Women’s business: how to train your legs in the gym and not overpump them

Working out in the gym without an experienced mentor raises a lot of questions and sometimes stereotypes. For example, some girls refuse to do strength training for legs because they do not want to build solid muscle mass. But the truth is that with a competent approach, undesirable results can be avoided. Ekaterina Nekrasova, a top trainer of the World Class chain, tells how to do it and shares five exercises for the gym that will help to achieve slim legs.

Is it possible to overpump legs because of strength training?

Girls are afraid of overpumping for nothing. It is possible for a woman to do this only if she works with huge weights, like a man, or takes drugs for muscle growth.

Learn to “turn on” the glutes in any leg exercise – then you will never have a huge quadriceps and the effect of an over-pumped lower body. Develop the neural connection “muscle-brain”, visualize how your muscles work, how they grow in the right proportions for you. With this, you’ll learn to feel your body and the muscles you’re working on.

My own personal lifehack: periodically, 1-2 times a week, I do a light workout without weights.
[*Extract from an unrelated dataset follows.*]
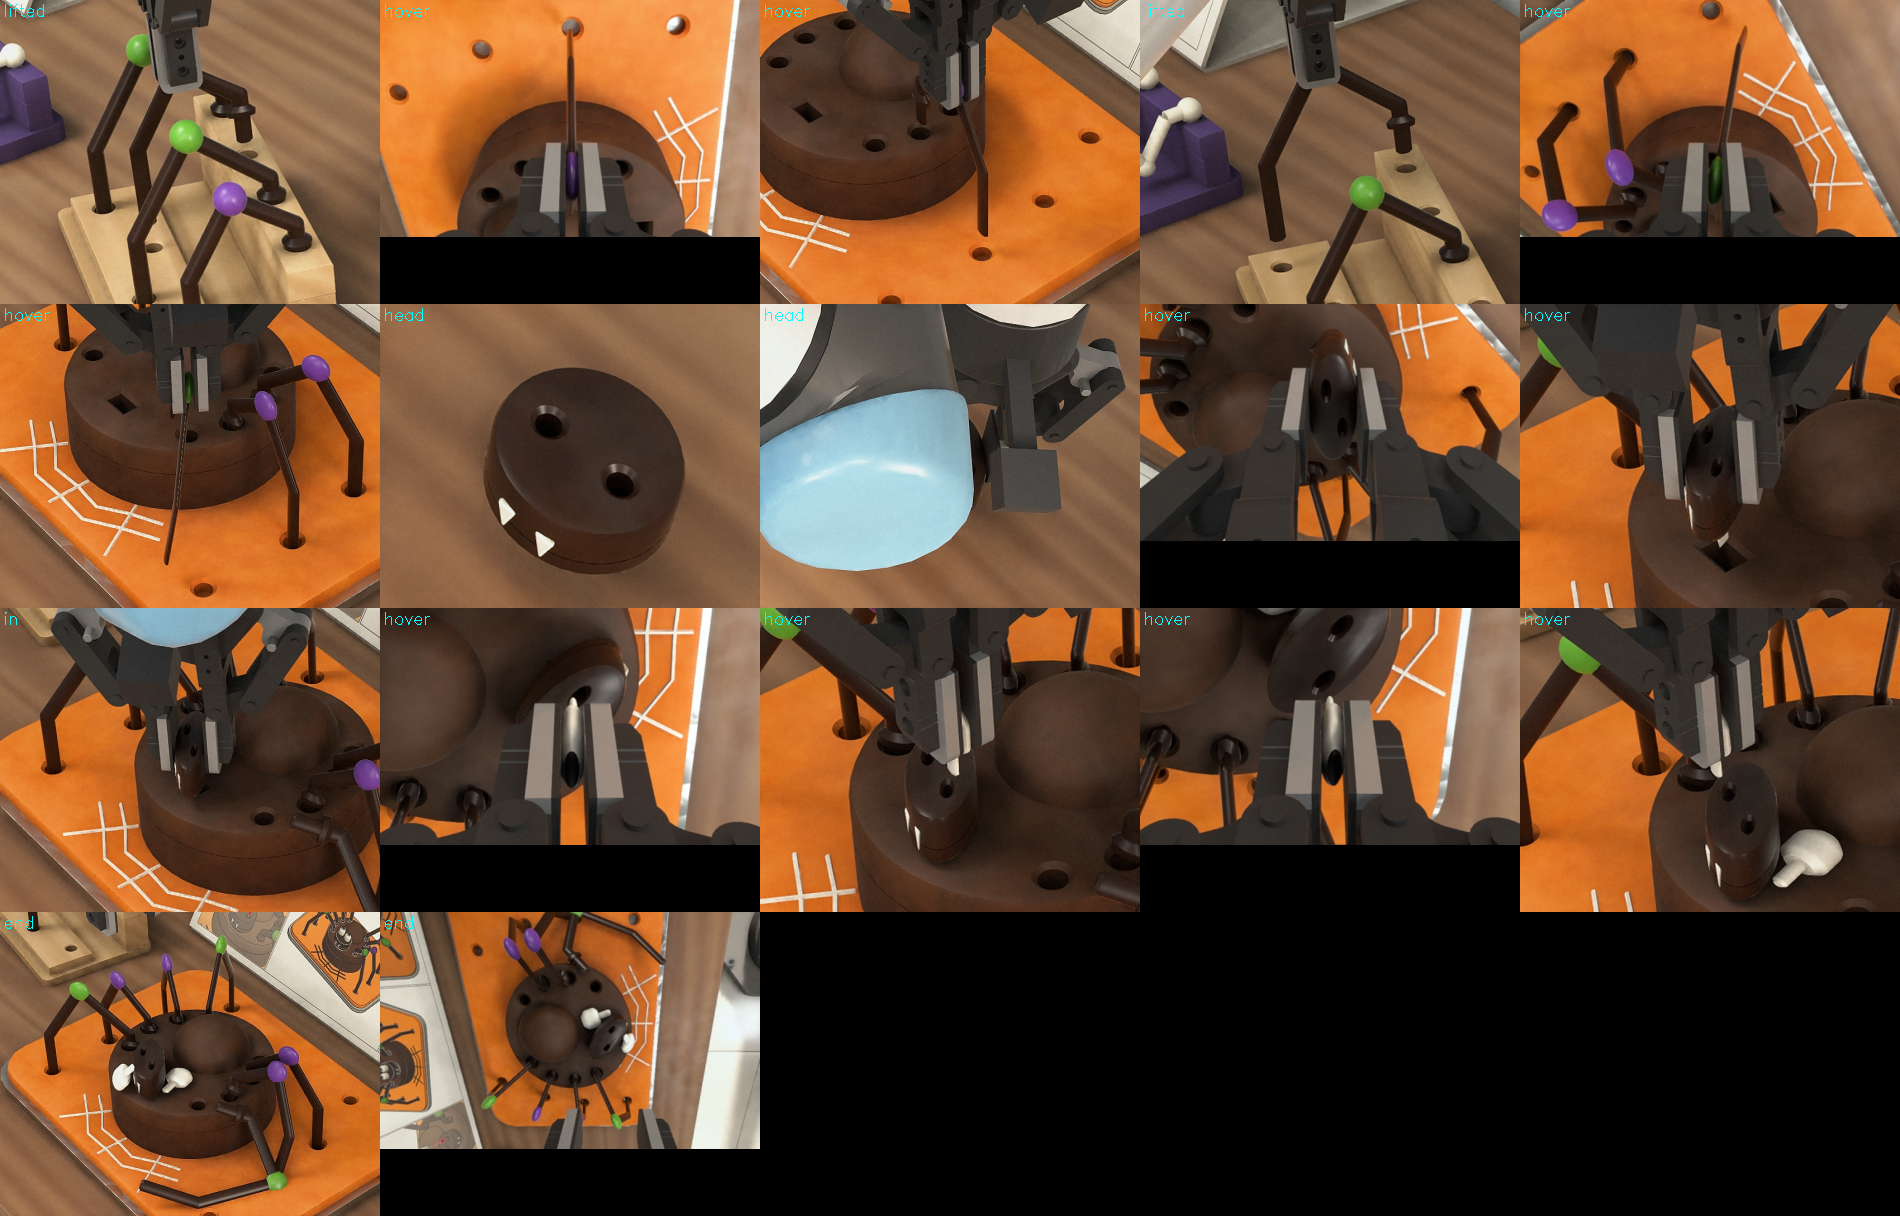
I just do a round of exercises for each leg: lunges, various swings, static. It makes my legs look slimmer. Exercising without weights will never lead to huge muscles in this part of the body – on the contrary, it will emphasize femininity and attractiveness.

5 exercises for leg muscles that can be performed in the gym

We have compiled for you a workout that will help you work your leg muscles in the gym. For it, you will need a barbell and various exercise machines. There are no contraindications to these exercises, but you need to perform them with a small weight and follow the correct technique, or work out with a trainer.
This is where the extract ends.